Paleontological Journal
- Discipline: Paleontology
- Language: English, Russian
- Edited by: Alexei Yu. Rozanov

Publication details
- History: 1959–present
- Publisher: MAIK Nauka/Interperiodica in collaboration with Springer Science+Business Media
- Frequency: Monthly
- Impact factor: 0.454 (2011)

Standard abbreviations
- ISO 4: Paleontol. J.

Indexing
- Paleontological Journal
- ISSN: 0031-0301 (print) 1555-6174 (web)
- LCCN: 72015751
- OCLC no.: 1639478
- Paleontologicheskii Zhurnal
- ISSN: 0031-031X

Links
- Journal page at Springer website (articles from 2006 onwards);

= Paleontological Journal =

Paleontological Journal (Палеонтологический Журнал) is a monthly peer-reviewed Russian journal of paleontology established in 1959. It focuses on the paleontology and the fossil records of Eastern Europe and Asia. Articles are published simultaneously in Russian and English.

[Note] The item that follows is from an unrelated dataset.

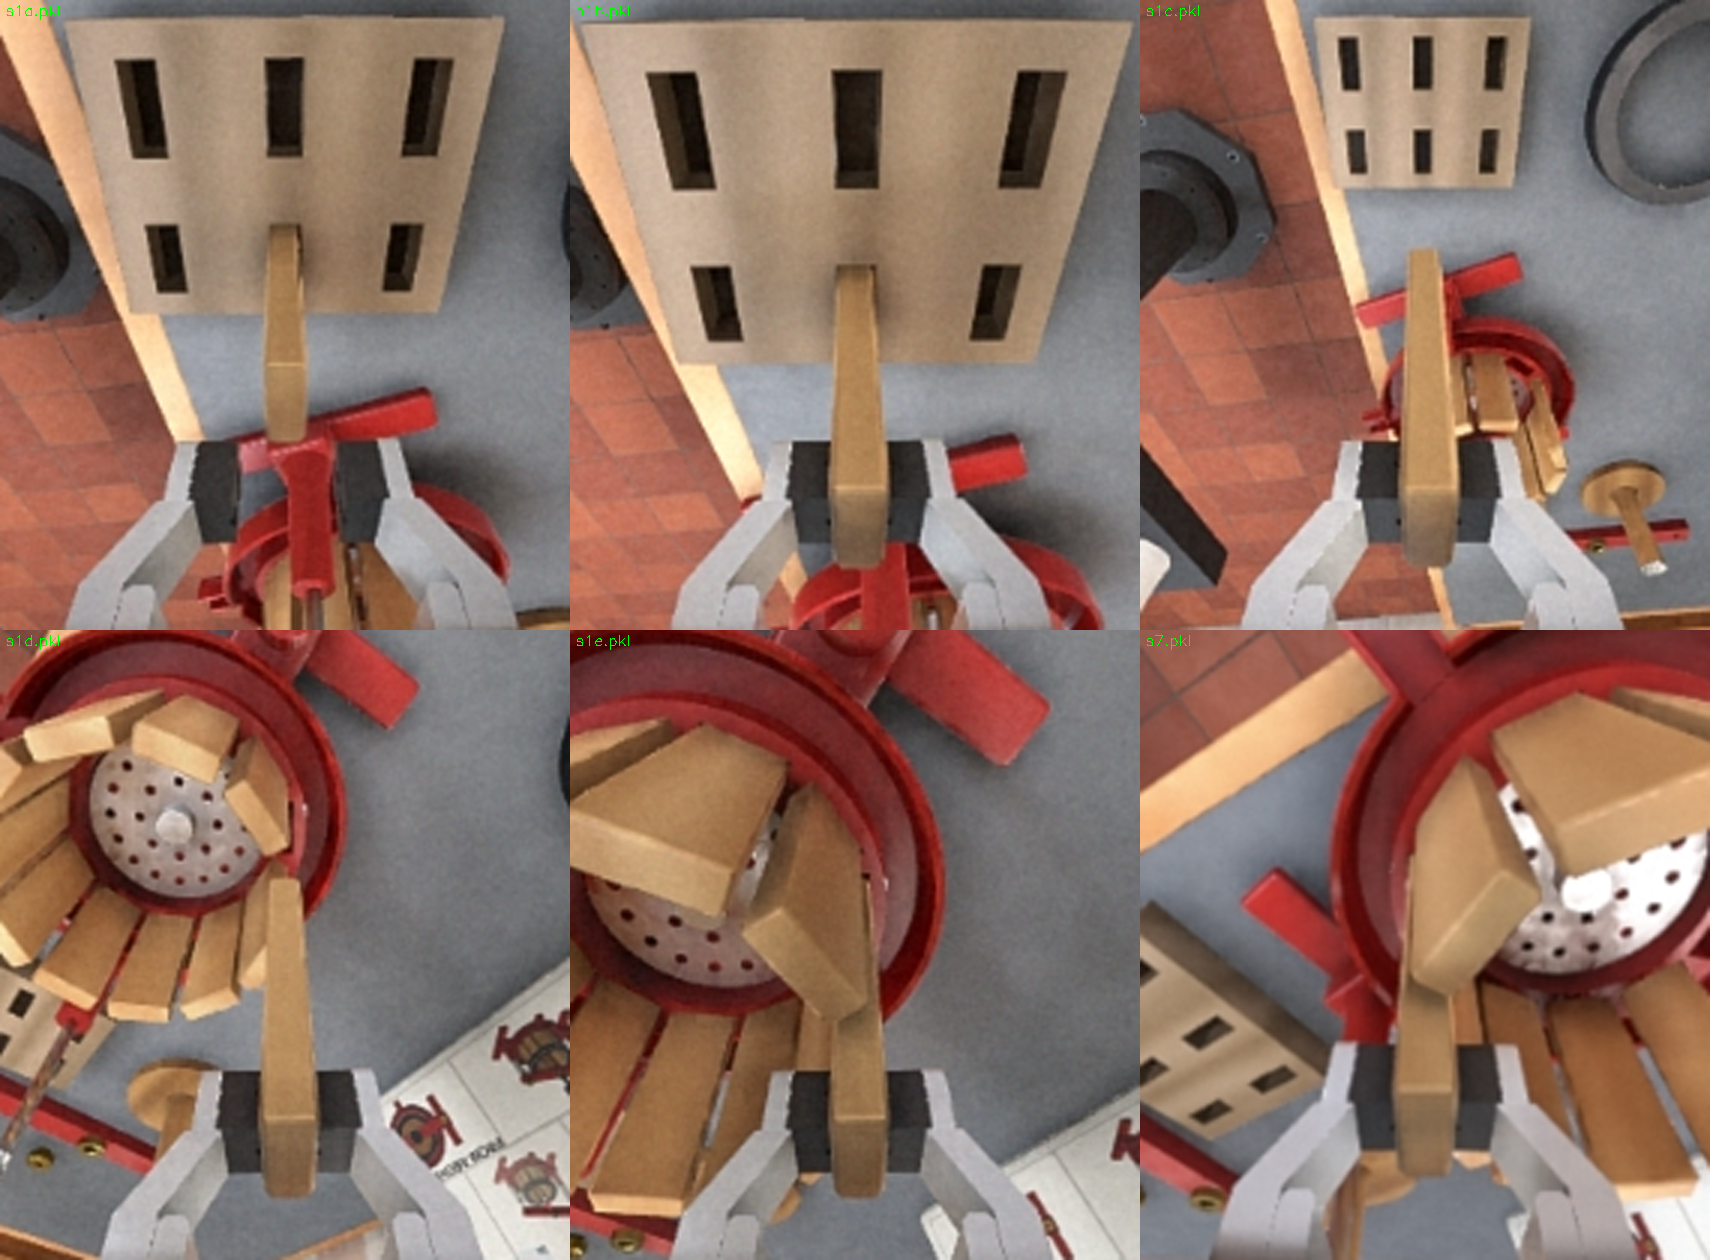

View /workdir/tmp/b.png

The journal is edited by Alexei Yu. Rozanov and published by MAIK Nauka/Interperiodica.

==Editors-in-Chief==

- Acad. Yuri A. Orlov (1959–1966)
- Dr. Vasily E. Ruzhentsev (1967–1978)
- Acad. Leonid P. Tatarinov (1978–1988, 1994–2001)
- Dr. Igor S. Barskov (1988–1993)
- Acad. Alexei Yu. Rozanov (since 2001)

==Abstracting and indexing==
Paleonotological Journal is indexed and abstracted in:

- Academic OneFile
- Aquatic Sciences and Fisheries Abstracts
- Biological Abstracts
- BIOSIS Previews
- CAB Abstracts
- CAB International
- CSA/ProQuest
- Current Contents/Physical, Chemical and Earth Sciences
- EMBiology
- Gale
- GeoRef
- Global Health
- Science Citation Index Expanded
- Scopus
- Summon by Serial Solutions

According to the Journal Citation Reports, the journal has a 2011 impact factor of 0.454.